P.S. I banned myself from facebook until I decide to unban myself. I'm still on skype all the time and have to check my e-mail for school stuff. I still want to hear from everyone, but I'm going to see if I can do it without facebook. At least until there are interesting pictures that I need to tag people in...


Friday, February 13, 2009

Language Exchange

Hola a todos!

Dia de San Valentino feliz! [Happy Valentines day, for those of you who are more spanishally challenged than others.]

Tuesday will mark the beginning of our third week here, though it feels like we've been here much, much longer. It's strange to think that 2 weeks ago today I was rummaging through REI's garage sale and procrastinating packing on a cold January day in Boston.

It's been interesting stumbling around with my Spanish. When I have time to think and translate everything I want to say, I can work it out in my head pretty well and come up with something close to correct. But when I actually need to use my Spanish, I almost never have the luxury of a minute or two to work out my sentences. Instead, I stumble through and use a lot of sign language and Spanglish. It's definitely getting easier with practice, but as soon as I stop thinking about every word and things start to flow better, it starts coming out in Hebrew.

On Friday morning, we did a trash clean up in town. The streets of Puerto San Carlos are lined with trash--plastic bottles and bags, cigarette butts, half eaten lollipops, bits and pieces of unidentifiable broken plastic, foam, or other material, and in preparation for the whale festival in march, we do weekly clean ups of town. As we walked down the streets with our garbage bags, a man sweeping out his coffee shop asked us if we spoke Spanish. We gave him our standard response: un poquito ("a little") and he began asking us when the English classes that SFS runs were going to be happening this semester. We didn't know,and were looking for one of the people who would know. As we were explaining this to the man in Spanish, I thought we were doing pretty well. As we looked, I tried to explain that we were "buscamos a alguien que..." (we're looking for someone who...) and as I paused to figure out how to say "knows when the classes are," he interjected with "who speaks Spanish?" ... oh well, we tried. We found someone who knew the answer to his questions, and went along our trash cleaning way.

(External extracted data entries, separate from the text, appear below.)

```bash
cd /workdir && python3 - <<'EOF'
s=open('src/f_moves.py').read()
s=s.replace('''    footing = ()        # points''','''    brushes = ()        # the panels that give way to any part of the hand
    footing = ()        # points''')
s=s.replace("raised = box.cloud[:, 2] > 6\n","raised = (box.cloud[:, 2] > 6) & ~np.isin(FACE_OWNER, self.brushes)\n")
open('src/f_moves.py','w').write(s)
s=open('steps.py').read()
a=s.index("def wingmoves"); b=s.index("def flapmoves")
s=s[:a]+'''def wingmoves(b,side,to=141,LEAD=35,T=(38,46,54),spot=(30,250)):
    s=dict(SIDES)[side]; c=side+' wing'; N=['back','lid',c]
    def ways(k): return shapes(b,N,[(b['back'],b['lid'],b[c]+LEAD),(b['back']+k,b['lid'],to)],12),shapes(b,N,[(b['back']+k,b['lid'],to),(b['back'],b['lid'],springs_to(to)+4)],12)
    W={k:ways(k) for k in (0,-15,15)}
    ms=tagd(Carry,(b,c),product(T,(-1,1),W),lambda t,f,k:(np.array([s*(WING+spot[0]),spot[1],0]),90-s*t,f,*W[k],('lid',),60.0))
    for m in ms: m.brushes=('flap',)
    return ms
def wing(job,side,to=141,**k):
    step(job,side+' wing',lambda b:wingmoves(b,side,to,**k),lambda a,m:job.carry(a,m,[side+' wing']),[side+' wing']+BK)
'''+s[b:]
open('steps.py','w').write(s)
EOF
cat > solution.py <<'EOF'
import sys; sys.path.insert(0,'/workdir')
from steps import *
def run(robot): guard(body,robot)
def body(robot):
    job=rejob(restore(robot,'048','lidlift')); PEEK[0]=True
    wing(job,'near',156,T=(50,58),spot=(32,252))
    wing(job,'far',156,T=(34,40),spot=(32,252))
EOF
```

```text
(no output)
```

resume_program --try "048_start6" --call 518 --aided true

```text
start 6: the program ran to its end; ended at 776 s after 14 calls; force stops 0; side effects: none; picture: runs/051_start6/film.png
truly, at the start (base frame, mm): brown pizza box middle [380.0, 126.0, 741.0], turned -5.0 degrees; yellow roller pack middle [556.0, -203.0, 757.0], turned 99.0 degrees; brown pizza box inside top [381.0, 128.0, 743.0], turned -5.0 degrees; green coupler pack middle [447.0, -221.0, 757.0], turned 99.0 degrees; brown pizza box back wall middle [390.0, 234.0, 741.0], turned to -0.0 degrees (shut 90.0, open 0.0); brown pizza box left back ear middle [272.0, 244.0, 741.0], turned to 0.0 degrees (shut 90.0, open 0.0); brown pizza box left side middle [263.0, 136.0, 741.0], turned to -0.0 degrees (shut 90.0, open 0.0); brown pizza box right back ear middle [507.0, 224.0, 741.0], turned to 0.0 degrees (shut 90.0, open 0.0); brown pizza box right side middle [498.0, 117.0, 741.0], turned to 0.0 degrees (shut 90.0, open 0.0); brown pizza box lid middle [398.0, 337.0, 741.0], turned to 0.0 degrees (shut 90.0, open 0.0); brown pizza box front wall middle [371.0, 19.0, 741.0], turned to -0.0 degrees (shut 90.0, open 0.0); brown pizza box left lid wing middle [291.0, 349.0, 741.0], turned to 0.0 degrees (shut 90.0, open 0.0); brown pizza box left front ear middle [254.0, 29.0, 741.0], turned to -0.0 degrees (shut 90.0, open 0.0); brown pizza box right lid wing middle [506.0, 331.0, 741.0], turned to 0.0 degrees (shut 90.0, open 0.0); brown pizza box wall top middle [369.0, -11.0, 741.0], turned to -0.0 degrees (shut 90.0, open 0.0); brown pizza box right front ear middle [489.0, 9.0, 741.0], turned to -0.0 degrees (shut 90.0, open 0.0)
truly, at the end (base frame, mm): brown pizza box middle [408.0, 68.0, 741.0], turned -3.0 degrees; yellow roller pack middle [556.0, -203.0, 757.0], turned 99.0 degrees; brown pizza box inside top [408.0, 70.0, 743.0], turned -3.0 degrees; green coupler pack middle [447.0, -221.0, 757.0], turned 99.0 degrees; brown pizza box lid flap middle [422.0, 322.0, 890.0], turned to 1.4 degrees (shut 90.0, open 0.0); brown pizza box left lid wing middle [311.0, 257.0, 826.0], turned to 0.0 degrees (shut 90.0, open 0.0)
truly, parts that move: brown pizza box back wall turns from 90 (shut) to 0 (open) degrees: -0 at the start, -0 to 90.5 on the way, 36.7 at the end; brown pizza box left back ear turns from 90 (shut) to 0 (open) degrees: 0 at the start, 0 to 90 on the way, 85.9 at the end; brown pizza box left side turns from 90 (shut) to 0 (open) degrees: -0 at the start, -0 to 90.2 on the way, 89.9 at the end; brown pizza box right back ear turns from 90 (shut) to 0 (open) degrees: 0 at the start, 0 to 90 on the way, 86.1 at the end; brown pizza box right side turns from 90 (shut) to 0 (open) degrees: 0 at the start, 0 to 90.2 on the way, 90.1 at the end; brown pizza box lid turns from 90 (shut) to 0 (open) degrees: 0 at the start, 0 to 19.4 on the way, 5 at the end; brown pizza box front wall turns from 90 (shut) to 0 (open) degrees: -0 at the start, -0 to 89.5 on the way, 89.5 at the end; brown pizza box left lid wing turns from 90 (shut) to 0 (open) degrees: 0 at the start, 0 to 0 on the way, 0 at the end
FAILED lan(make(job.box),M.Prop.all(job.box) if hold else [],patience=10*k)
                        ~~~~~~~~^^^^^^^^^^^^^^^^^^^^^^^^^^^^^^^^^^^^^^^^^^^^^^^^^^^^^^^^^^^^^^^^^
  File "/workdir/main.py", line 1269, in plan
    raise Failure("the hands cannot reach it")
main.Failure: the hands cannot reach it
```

Later in the day, we went to a technical school in Ciudad Constitucion, which is the closest city (about an hour away from Puerto San Carlos) and had a "language exchange" with English students there. It was SO much fun! Basically, we sat in little groups (one of us to 3ish of them) and spoke Spanglish. We attempted to speak Spanish to them and they attempted to speak English to us. They ranged in age from 13-21 (ish) and though their English was definitely a lot better than our Spanish, I think we all came out of it better off.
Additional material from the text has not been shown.